Edirne’deki Özel bir hastanede görevli Mikrobiyoloji Uzmanı Dr. Adil Yılmaz kene ısırmalarını, yapılacak erken önlemleri ve Kırım -Kongo Kanamalı Ateşinin(KKKA) nin tarihçesine anlattı. Yılmaz, havaların ısınmasıyla halkın daha dikkatli olması gerektiğini dile getirerek, şunları söyledi:
“Keneler hayatlarını ektoparazit olarak sürdürürler ve kan emerek yaşarlar. Kan emmedikleri zaman yaşama şansları yoktur. İnsanlarda ve hayvanlarda hastalıklara neden olabilirler. Keneler genellikle bahar ve yaz aylarında aktif hale gelirler. Kış aylarında ise kuytu alanlarda saklanırlar. Keneler kan emerek hayatlarını sürdürürler. Vücutlarının yüz veya iki yüz katı kadar kan emebilirler. Bu süreçte, insanlara virüs bulaştırabilirler. Kene, yapıştığı yerde yirmi dört saat kadar kalabilir. Kan emme işlemi tamamlandıktan sonra kendiliğinden düşer, ancak bu süre zarfında hastalık etkeni olan virüsü insana bulaştırabilir.
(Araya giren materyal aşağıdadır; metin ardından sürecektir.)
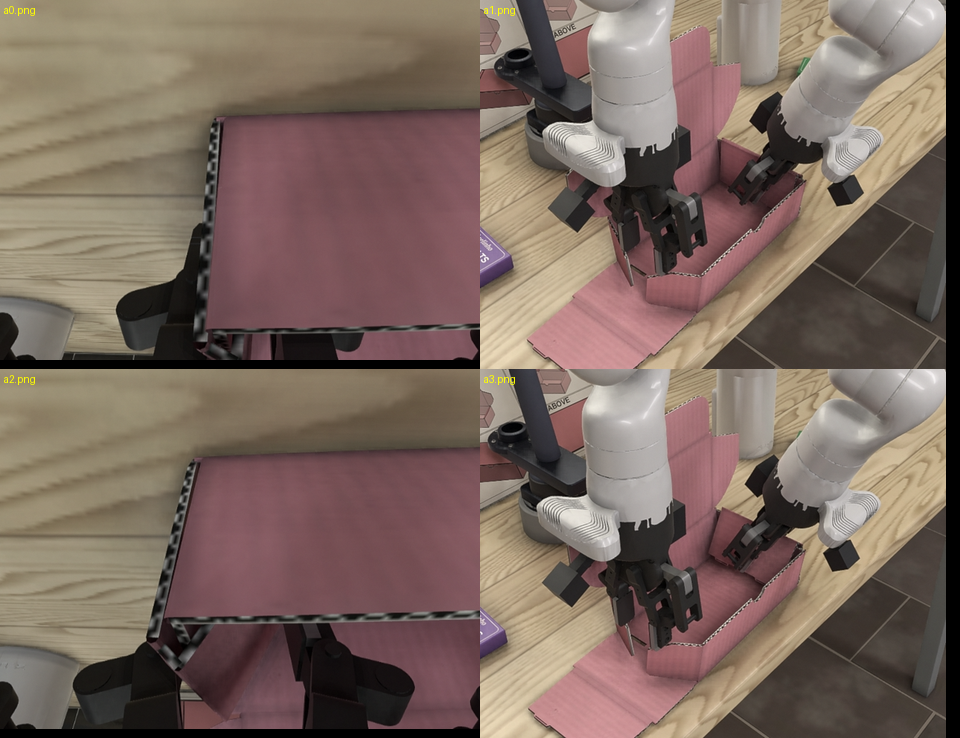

Kırım Kongo Kanamalı Ateşi (KKKA), kenelerden bulaşan bir hastalıktır. İlk olarak 1946 yılında Kırım’da, ardından 1956 yılında Kongo’da görülmüştür. Türkiye’de ilk vaka 2002 yılında Tokat’ta tespit edilmiştir. 2019 yılına kadar Türkiye’de toplam 10.800 vaka görülmüş ve bu vakaların 1.800 kadarı ölümle sonuçlanmıştır. Hastalığın ölüm oranı yüzde 3 ile yüzde 30 arasında değişmektedir. Erken teşhis ve tedavi ile ölüm oranı düşmektedir. Kene vücuttan çıkarılmak istenirse, bu işlemin uzman kişiler tarafından yapılması gerekmektedir. Kenenin yanlış çıkarılması, virüsün insana bulaşma riskini artırır.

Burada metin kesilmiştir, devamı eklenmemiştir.